I used to get hung up on this native vs web thing. But when it comes down to it, it's just one renderer or another unless you're actually drawing the controls yourself pixel by pixel. The sticking point is following the system style / theme. But all the popular desktop OSs seem to have deviated on this so much themselves I'm not sure how important this is.
yea there's so many ways through this now. golang and wails is great, rust and tauri is great. both seem to not feel like the slug that is electron because they just use whatever os native web view your os has.
for the dedicated more native stuff dioxus is kinda cool if you don't want a web stack in the mix.
i'm enjoying golang and wails though paired with whatever front end i want, all apps i've made perform execellent on windows. bottom line = yeah i can't really think of a scenario where i personally would ever write an app for windows specifically.

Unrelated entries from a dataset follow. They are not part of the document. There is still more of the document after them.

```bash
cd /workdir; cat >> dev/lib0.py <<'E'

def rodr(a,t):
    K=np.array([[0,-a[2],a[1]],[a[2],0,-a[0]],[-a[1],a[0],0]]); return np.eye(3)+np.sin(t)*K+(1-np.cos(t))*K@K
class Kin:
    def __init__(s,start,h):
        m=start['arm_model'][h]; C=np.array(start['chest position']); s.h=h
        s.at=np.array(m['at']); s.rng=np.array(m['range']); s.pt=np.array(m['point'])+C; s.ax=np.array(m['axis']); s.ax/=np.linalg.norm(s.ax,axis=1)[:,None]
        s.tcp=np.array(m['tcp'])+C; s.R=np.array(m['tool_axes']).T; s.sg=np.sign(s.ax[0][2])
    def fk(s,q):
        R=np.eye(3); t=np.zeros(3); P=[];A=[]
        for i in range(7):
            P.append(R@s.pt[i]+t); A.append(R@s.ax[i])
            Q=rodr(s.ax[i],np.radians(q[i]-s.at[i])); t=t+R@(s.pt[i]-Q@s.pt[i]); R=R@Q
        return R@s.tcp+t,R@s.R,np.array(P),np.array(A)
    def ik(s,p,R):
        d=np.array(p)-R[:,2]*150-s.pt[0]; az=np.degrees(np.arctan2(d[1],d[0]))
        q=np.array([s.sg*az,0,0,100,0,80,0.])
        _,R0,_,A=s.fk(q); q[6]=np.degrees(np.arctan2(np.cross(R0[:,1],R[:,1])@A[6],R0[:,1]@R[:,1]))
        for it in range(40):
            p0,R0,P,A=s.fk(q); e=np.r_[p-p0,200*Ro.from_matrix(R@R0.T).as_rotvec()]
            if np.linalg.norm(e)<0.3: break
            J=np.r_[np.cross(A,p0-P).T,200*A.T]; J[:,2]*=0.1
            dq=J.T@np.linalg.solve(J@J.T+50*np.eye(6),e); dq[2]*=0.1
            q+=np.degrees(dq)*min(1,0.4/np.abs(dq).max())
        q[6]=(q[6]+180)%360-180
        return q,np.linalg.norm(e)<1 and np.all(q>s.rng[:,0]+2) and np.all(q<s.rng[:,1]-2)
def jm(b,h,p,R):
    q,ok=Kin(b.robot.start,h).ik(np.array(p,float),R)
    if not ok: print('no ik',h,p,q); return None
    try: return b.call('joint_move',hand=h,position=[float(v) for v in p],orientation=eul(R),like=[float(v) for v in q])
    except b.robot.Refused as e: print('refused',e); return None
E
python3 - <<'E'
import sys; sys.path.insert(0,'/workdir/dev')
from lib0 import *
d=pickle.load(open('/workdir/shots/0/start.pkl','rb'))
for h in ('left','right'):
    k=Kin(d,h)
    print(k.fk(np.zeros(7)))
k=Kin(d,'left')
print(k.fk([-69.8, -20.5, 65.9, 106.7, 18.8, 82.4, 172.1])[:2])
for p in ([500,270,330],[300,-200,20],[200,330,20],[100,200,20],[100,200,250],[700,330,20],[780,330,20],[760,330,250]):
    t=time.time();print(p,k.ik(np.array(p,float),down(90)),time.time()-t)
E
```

i, like you, used to get hung up on native vs web framework. i'd encourage you to give it a go, possible you cede that mayhaps the native thing isn't as important as you thought.
The DOM is very ill-suited for most UI. Too complex and lots of missing features. It’s a whole bag of unneeded code and the resulting UI doesn’t fit anywhere.
The inconvenient truth here is also that following the system theme is an anti-feature for most apps. On the desktop, you want your app window to be recognizable at a glance, meaning the primary color should be the brand color, etc.
I currently have open Chrome, Spotify, Discord, Aseprite, and Zed. All of them look completely different, and that's actively helpful for me, the user.
It's nice to follow the system's light/dark setting, and obviously the behavior of basic UI controls should be unsurprising, but beyond that there's no point in "consistency".